“Claircine, I feel so unhappy.”

“Why so, mamselles, there am nothings to be misleraable ‘bout, is there?”

Sestrina responded by giving a deep sigh. Then the old negress started to gabble away, as Sestrina sat on her bed for companionship. The woman’s inconsequential chatter cheered Sestrina.

“You look so beautiful nows you be coming womans,” said Claircine as she touched her mistress’s mass of glittering hair and ran the shining tresses through her dark fingers, and sighed in the thought that her own locks were so short and woolly. “Ah, Sessy, you ams like your mother,” said Claircine, who had been her mother’s maid from the time of Sestrina’s birth. Then the old negress continued: “She too had nicer hair and white flesh, for she had a father who was a real handsome white mans!”

After a while the conversation changed. Sestrina and the negress began whispering. Several times they glanced as though in some fright towards the bedroom door as a moan came to their ears.
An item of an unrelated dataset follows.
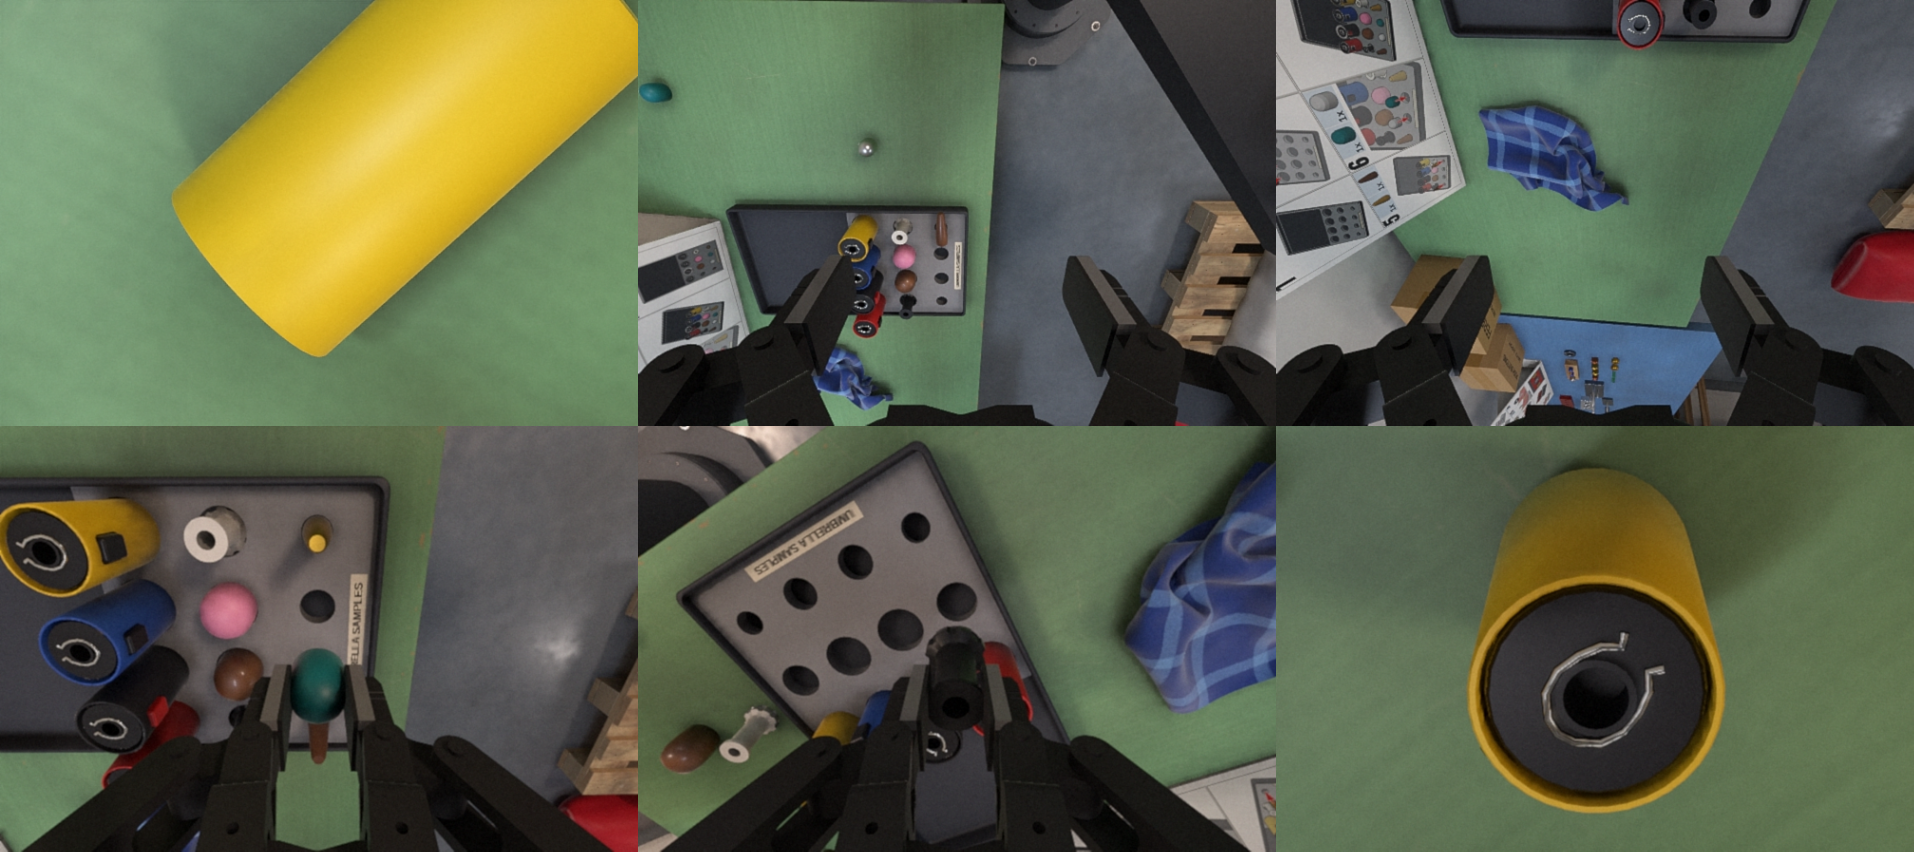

It was only the noise of the wind sighing down the orange groves that murmured like sad phantoms just outside the open casement as the girl and negress talked on. There was something eerie and dreadful sounding in the slightest noise that night! Claircine had also seen President Gravelot come home under the terrible influence of the vaudoux fetish. The old negress had seen the President behave like a maniac, and had then seen the after effects as he came round, laid his head on the table, and moaned in remorseful despair.

“’Tis the terrible, but wonderful papaloi who he see at the secret mountain temples where they do drink ze blood and rum; yes, dey make your father look like dat!” said Claircine. Then the negress added: “I no tell you such tings, Madamselle Sessy, but I now tink it be best dat you know such tings since dat you be getting older.”

“Do you really believe in such things, that the papaloi are the chosen priests of the heavens?” whispered Sestrina, as she heard such things as she had never heard before or dreamed of. Claircine had spoken to the girl in an awestruck, reverent way, about the terrible vaudoux priests.

“No, madamselle, it am no good me believing, I am only low-caste, and so am not allowed to attend great vaudoux worships.” Then the old negress sighed, and added: “If I’d been good enough, I would have marry handsome Chaicko, for you know that women who am vaudoux worshippers are watched over by ze god of the Goat without Horns, and am always happy in dere love affairs.”

“Surely you don’t mean that, or believe that my father would drink human blood?” whispered Sestrina, as she looked despairingly into the negress’s eyes. Her face looked pallid, almost death-like, dark rings about her eyes.

“Ah, Madamselle Sessy, this chile does believe in the greatness of ze papaloi. I do often see ze zombis (ghosts) creep ’bout under de mahogany trees when the great papaloi chant in ze forest.”